With applications running on Kubernetes it’s important to properly set the CPU resources and Memory resources. But it could be hard to find and choose the proper values for cpu and memory.

Resource request is a contract between your workload and the Kubernetes scheduler.

Using monitoring tools with Kubernetes clusters for getting insights about the usage of cpu and memory of application could help. Complementary to this, kubectl top pods to get more insights may help too. In the meantime, you could run load tests and simulate more usage of your applications, the more close to what you could have in Production with high traffic, the better.

I recently discovered that Vertical Pod Autoscaler is better at it since that’s its job.

Setting resource request and limit is hard, VPA is here to help. Observes usage, Recommends resources and Updates resources (if Auto mode).

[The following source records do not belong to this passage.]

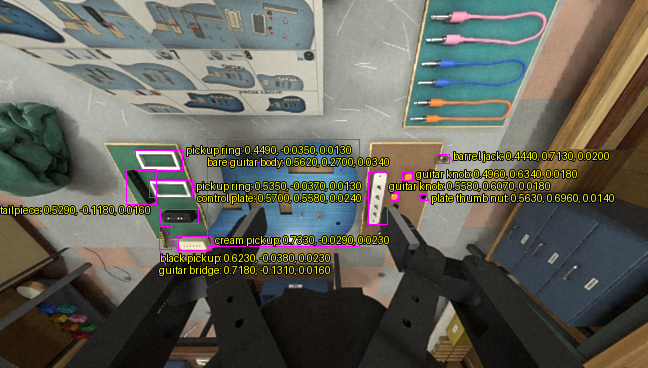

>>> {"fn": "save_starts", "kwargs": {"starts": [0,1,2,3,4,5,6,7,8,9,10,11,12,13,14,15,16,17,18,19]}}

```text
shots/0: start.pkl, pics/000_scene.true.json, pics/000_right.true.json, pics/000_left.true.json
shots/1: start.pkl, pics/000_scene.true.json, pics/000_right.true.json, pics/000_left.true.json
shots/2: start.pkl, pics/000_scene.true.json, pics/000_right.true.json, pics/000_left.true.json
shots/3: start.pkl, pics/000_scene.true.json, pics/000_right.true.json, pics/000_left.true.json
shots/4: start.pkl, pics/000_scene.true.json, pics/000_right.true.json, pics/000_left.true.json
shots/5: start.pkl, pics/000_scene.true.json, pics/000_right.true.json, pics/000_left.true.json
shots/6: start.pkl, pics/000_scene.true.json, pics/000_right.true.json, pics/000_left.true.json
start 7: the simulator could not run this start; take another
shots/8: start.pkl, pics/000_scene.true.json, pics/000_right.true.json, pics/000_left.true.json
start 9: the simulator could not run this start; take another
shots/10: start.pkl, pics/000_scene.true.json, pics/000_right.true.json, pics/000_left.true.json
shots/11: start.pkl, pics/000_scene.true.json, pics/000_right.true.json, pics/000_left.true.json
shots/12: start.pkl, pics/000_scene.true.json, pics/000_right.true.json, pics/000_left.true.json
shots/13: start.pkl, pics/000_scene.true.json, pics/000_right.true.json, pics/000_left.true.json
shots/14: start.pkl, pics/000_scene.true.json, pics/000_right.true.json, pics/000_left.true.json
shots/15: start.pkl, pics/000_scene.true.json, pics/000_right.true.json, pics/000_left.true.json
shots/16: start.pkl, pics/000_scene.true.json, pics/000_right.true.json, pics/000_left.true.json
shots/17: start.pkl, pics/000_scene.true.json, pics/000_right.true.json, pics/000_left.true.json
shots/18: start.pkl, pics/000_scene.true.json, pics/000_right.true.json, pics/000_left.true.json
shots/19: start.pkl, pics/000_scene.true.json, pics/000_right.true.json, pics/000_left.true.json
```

Let’s now see in actions how easy it is to leverage VPA on a GKE cluster.

First enable VPA:

# For a new cluster
gcloud container clusters create --enable-vertical-pod-autoscaling

# For an existing cluster
gcloud container clusters update --enable-vertical-pod-autoscaling

Then deploy a VPA resource for your specific application:

apiVersion: autoscaling.k8s.io/v1
kind: VerticalPodAutoscaler
metadata:
  name: myblog
spec:
  targetRef:
    apiVersion: "apps/v1"
    kind: Deployment
    name: myblog
  updatePolicy:
    updateMode: "Off"

And finally, after some time and load tests with your applications, you could discover those metrics by running kubectl describe vpa myblog:

...
Recommendation:
    Container Recommendations:
      Container Name:  myblog
      Lower Bound:
        Cpu:     3m
        Memory:  4194304
      Target:
        Cpu:     6m
        Memory:  5242880
      Uncapped Target:
        Cpu:     6m
        Memory:  5242880
      Upper Bound:
        Cpu:     6m
        Memory:  5242880
...

In this illustration, I’m using the updateMode: "Off", with that I need to manually apply those numbers on my Deployment manifest. Lower Bound could be used to set the requests numbers (but you may want to use Target to be more conservative). Upper Bound could be used to set the limits numbers. So with the numbers gotten above, here is what the Deployment manifest will look like to represent them:

...
          resources:
            requests:
              cpu: 3m
              memory: 4Mi
            limits:
              cpu: 6m
              memory: 5Mi
...

Notes: those numbers could be applied automatically and continuously if you are using updateMode: "Auto" instead. Furthermore, there is also some known limitations with VPA to be aware of.

Complementary and further resources:

Hope you enjoyed that blog article and that you are now more equiped to properly set your Kubernetes resources request and limits for your own applications.